Sundays at the Cemetery
When I was growing up, Sundays afternoons, after mass, were reserved for a family outing. Many families in the neighborhood would go to the beach, a ball game, or visit the relatives. Dad used to take us to visit the relatives too – with one minor difference. They were all dead! I know this might sound a bit bizarre, but we all have our quirks.
The Kampfschultes had lived in the area for 75 years and being German, they all went to the German parish, St. Mary’s on what was known as the West Side of town. They all they were all buried at the same cemetery affiliated with St. Mary’s which was Mount Calvary. Dad to his everlasting regret, moved to the south end of town, where my mom grew up, to please her, when they got married. Many Sundays, he would make the pilgrimage back to the West Side, with us in tow.
We never went directly to the cemetery. The route wound past all the old family homes, and the neighborhood where my dad grew up in on the circuitous route to Mt. Calvary. The last place we always went by before reaching the promised land was the local A and P where Dad never tired of saying he worked there for a dollar a day and of course was glad to get it.
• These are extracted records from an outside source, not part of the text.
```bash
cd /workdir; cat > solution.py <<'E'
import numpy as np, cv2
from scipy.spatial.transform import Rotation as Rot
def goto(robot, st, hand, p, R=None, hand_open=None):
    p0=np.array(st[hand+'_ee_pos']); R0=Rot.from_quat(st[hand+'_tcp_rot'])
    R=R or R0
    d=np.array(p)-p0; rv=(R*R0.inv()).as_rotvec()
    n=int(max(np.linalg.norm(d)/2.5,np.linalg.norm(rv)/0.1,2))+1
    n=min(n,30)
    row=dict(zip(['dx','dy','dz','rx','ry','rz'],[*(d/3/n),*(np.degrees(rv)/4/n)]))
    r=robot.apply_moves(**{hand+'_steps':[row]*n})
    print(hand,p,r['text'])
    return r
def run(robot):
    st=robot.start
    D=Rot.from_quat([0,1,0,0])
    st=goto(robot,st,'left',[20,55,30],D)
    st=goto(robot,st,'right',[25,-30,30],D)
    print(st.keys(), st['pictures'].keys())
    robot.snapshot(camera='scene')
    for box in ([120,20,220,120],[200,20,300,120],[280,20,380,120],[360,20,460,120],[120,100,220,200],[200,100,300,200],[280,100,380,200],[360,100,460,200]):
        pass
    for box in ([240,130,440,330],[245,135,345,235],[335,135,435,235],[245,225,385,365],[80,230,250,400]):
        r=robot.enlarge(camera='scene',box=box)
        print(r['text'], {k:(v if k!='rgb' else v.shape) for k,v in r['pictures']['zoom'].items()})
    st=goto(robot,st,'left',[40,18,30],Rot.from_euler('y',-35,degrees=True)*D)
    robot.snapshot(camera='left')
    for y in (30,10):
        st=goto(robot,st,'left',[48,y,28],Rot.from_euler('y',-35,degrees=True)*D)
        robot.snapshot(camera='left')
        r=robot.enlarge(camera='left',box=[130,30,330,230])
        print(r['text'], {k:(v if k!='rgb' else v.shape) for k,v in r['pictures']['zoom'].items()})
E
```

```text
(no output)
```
I was the caboose in the family and by the time I came along Dad’s parents were safely interned at Mt. Calvary along with most of their generation. They were just names to me – that is until I was old enough to go on the Mt. Calvary tour. We would park the car and start our hike among the gravestones, with Dad narrating a story of each relative we passed along the way, mixed in with a history of the times. There were Dad’s infant cousins who died in the 1918 flu epidemic and his eccentric Aunt Clara, who lived with them for a while when times were tough in the Depression. Close by was my infamous Uncle Frank who had a poker game in his basement six nights a week. He reserved the seventh night to spend time with his wife. After she died, the game moved up to the kitchen and it went seven nights a week. Of course he made his own brew during Prohibition. The list of the relatives and the stories that went with them were endless. There was always a humorous antidote attached to each one.
Dad had a well deserved reputation for being frugal. Taking the family to the cemetery for a Sunday afternoon outing, only added to that reputation. In retrospect, it did save him a few pennies, but more importantly it gave him a chance to connect us with a previous generation. Right along with the Uncle Frank stories there were the stories of how close the family was, how they constantly helped each other out, and how everyone was accepted for who they were. Above all how much fun they had even in the depths of the Depression. The constant thread was that family is number one priority. Those gravestones and the stories that went with them served as guideposts for me when raising my own family many years later.
I must confess I did it with my own kids, although not quite so frequently, when they were younger. One difference was that my wife insisted that I stop for an ice cream cone on the way home, so the frugal memory would not be as strong with my kids as it was with me. Something must have stuck, because just last week my adult son called up and said next time he came to town he wanted to go to the cemetery. The stories and the location of the gravestones were starting to fade and he didn’t want to lose them. The beat goes on! That is why I believe in Sundays at the cemetery!